K. investments. From the case, it is believed that the company wants to continue its international growth. The company can use the profits earned to expand the overseas market. Holding a large portfolio of international units can in the long run, reduce unsystematic risk isolated in the U. S. Fourth, because the pound might depreciate further during the next 90 days, Dozier can accelerate the completion of the project to offset currency risk (predicted depreciation of the pound) by collecting payment prior to the agreed upon date.
Finally, the company can benefit from currency swap. It is a foreign-exchange agreement between two institutions to exchange aspects of a loan in one currency for equivalent aspects of an equal in net present value loan in another currency. Currency swaps are motivated by comparative advantage. For instance, if Dozier needed to acquire pounds and a U. K. company needed to acquire dollars, these two parties could arrange to swap currencies by establishing an interest rate, an agreed upon amount, and a maturity date.
These currency swaps are negotiable for at least 10 years making them a very flexible method of foreign exchange. Additionally, since swaps are considered a foreign exchange transaction, they are not required to be listed on a firm’s balance sheet. 4. Should Dozier diversify its currency risk? Does it have a comparative advantage in remaining unhedged? Yes, controlling the currency risk is an important instrument for controlling and improving performance of international investments. In remaining unhedged Dozier may not necessarily have an advantage.

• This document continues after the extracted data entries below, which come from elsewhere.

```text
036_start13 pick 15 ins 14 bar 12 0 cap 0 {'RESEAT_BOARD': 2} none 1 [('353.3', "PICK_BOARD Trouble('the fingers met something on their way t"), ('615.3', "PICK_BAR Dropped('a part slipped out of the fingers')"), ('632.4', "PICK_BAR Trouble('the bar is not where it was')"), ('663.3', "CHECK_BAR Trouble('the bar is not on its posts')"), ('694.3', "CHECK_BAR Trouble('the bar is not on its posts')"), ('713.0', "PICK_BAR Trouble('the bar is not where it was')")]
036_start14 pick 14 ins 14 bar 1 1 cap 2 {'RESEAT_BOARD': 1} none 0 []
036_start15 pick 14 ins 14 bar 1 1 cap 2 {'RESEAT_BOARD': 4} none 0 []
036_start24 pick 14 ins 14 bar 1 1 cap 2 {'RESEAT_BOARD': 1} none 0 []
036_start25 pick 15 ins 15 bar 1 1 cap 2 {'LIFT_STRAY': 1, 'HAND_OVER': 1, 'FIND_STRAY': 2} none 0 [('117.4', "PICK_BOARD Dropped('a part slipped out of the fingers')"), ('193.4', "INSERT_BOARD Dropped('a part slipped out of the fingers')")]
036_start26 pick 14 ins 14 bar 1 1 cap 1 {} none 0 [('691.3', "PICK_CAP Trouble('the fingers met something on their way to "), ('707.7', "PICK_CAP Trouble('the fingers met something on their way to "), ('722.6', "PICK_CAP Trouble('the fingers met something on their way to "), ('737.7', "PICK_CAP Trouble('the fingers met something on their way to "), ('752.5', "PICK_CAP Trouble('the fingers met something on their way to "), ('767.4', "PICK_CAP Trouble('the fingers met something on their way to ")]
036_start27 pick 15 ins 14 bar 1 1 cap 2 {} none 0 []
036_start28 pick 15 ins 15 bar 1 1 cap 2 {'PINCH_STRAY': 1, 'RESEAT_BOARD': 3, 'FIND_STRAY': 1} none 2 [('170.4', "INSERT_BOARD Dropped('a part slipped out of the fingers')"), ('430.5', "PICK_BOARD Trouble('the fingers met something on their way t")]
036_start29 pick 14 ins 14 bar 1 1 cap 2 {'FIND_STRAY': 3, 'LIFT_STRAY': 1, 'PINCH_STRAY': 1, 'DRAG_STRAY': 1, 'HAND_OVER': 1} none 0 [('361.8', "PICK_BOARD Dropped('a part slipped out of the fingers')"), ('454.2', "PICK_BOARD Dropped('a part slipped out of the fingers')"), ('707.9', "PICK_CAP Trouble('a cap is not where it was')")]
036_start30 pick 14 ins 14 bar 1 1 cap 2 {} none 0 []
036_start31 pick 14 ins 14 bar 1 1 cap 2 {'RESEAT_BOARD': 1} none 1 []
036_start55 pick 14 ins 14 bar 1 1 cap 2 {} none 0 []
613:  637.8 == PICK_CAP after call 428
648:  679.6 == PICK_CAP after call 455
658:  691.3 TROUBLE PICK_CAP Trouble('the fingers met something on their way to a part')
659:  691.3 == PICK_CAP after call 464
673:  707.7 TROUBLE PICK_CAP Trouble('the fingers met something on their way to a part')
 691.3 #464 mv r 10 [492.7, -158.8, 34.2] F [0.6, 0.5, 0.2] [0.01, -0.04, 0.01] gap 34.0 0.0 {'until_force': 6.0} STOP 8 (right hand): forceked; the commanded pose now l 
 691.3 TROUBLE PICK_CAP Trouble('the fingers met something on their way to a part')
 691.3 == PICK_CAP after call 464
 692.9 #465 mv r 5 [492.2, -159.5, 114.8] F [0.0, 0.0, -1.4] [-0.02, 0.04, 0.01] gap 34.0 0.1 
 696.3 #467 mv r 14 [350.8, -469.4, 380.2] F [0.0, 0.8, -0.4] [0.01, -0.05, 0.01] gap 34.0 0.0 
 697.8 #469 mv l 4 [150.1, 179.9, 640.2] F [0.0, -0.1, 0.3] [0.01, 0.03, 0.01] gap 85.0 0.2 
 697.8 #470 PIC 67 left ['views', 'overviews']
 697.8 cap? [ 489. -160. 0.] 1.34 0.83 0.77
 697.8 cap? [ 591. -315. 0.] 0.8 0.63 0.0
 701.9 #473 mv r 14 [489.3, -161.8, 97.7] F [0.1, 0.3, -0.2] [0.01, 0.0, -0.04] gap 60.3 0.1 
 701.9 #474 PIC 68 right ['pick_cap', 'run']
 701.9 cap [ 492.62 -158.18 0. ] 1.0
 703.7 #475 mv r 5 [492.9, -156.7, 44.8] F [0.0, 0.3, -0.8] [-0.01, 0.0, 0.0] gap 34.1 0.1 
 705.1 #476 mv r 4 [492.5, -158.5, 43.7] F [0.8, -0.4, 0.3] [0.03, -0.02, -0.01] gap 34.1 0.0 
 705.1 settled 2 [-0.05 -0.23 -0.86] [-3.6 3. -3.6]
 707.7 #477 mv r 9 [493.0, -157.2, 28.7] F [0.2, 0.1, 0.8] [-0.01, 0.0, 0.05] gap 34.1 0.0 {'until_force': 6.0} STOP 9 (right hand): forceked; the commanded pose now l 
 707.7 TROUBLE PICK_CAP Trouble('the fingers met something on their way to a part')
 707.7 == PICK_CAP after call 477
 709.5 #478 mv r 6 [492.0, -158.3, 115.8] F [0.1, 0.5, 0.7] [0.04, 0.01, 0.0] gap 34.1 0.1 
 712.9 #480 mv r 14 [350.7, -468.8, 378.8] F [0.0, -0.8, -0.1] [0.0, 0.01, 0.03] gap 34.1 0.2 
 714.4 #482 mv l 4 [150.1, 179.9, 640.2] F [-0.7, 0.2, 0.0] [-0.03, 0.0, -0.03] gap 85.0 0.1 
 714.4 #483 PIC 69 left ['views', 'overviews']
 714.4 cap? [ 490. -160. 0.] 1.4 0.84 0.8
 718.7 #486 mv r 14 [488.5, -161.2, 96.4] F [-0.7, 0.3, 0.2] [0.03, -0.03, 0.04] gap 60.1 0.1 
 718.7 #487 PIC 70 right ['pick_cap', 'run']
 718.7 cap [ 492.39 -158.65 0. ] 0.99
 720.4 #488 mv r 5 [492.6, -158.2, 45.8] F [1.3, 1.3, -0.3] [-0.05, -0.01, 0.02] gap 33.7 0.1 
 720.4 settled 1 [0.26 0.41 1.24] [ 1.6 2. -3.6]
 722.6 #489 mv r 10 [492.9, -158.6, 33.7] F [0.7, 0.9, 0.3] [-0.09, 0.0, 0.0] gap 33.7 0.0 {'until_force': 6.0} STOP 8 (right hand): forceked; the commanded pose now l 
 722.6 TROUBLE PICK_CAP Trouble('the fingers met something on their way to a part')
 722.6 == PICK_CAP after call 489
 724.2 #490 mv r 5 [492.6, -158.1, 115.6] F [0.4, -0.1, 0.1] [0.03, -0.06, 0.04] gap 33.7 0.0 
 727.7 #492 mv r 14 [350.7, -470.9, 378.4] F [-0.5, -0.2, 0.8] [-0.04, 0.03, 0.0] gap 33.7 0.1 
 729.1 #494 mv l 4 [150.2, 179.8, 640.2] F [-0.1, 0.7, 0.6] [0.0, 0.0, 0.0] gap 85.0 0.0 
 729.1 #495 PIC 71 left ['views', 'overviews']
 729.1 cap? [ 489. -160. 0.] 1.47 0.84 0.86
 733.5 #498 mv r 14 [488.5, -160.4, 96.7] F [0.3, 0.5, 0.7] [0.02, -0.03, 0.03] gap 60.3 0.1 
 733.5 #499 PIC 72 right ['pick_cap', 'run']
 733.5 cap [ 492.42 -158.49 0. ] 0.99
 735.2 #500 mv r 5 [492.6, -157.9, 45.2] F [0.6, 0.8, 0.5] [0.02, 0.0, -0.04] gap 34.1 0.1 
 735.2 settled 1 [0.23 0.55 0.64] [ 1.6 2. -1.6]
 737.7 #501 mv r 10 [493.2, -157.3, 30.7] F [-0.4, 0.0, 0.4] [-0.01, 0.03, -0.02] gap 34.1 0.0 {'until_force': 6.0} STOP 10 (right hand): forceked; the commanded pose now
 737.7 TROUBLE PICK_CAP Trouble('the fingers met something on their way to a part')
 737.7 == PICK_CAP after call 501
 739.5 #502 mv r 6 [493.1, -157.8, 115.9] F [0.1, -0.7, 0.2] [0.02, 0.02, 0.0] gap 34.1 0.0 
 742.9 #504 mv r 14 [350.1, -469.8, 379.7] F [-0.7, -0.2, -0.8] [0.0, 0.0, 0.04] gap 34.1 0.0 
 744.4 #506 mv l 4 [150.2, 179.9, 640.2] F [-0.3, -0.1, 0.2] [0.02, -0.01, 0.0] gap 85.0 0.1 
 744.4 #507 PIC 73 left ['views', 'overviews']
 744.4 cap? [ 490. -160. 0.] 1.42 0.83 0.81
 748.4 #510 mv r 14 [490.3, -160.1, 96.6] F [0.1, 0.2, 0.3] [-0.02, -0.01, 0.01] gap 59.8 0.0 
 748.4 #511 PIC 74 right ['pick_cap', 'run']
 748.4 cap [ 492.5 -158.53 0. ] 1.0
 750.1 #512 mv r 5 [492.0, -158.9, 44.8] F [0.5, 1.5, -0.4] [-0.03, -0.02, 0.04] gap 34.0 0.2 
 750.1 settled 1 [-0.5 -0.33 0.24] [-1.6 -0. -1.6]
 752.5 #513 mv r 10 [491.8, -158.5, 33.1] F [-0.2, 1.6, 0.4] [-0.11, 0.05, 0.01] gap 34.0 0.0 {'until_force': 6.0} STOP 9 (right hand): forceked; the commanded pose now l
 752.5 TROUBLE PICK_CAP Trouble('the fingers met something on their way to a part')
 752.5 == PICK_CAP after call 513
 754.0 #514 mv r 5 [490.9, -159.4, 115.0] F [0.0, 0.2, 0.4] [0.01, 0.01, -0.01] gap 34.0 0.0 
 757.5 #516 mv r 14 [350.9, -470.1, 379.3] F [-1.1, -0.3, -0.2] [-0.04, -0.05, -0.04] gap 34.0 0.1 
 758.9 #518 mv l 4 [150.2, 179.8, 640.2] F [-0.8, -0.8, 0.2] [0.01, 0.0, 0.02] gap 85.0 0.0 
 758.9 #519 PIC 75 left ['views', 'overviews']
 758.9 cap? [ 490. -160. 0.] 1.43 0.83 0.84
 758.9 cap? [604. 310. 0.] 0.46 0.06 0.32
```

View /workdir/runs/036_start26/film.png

While option 1 was calculated to be the most profitable, this depends on the exchange rates remaining relatively high. The exchange rates will fluctuate. The value of the dollar could increase or the pound could decrease leading to losses. If it goes below 1. 3906, the company would suffer a loss. It is the first time that Dozier is expanding into a foreign country. For Dozier to continue to expand into foreign markets, it is essential that cash flows are generated. Hedging offers Dozier exchange rate risk protection in the vent the value of the British pound falls. It would eliminate the risk and guarantee the necessary cash flows. For the same reasons however, it may be Dozier’s best interest to remain unhedged. If they already planned for a 6% profit margin, exposing themselves to more risk may be the only way to get a this return. A riskier, unhedged position may be further incentivised by a principal agent problem between Rothschild and the CEO. It is not explicitly stated, but as the CFO, Rothschild’s job may be on the line if he does not perform.
Therefore, the added risk in order to cover for past 6 week’s exchange losses may be his last hope. It will not cost him any more to take on the additional risk if he is already facing a high probability of losing his job. Agency costs aside, the question boils down to this: Is a high probability of a small profit better than a small probability of a big profit. Considering this is their first international project, it might be best to go with what is certain, taking small steps, and learn from their mistakes going forward into future projects.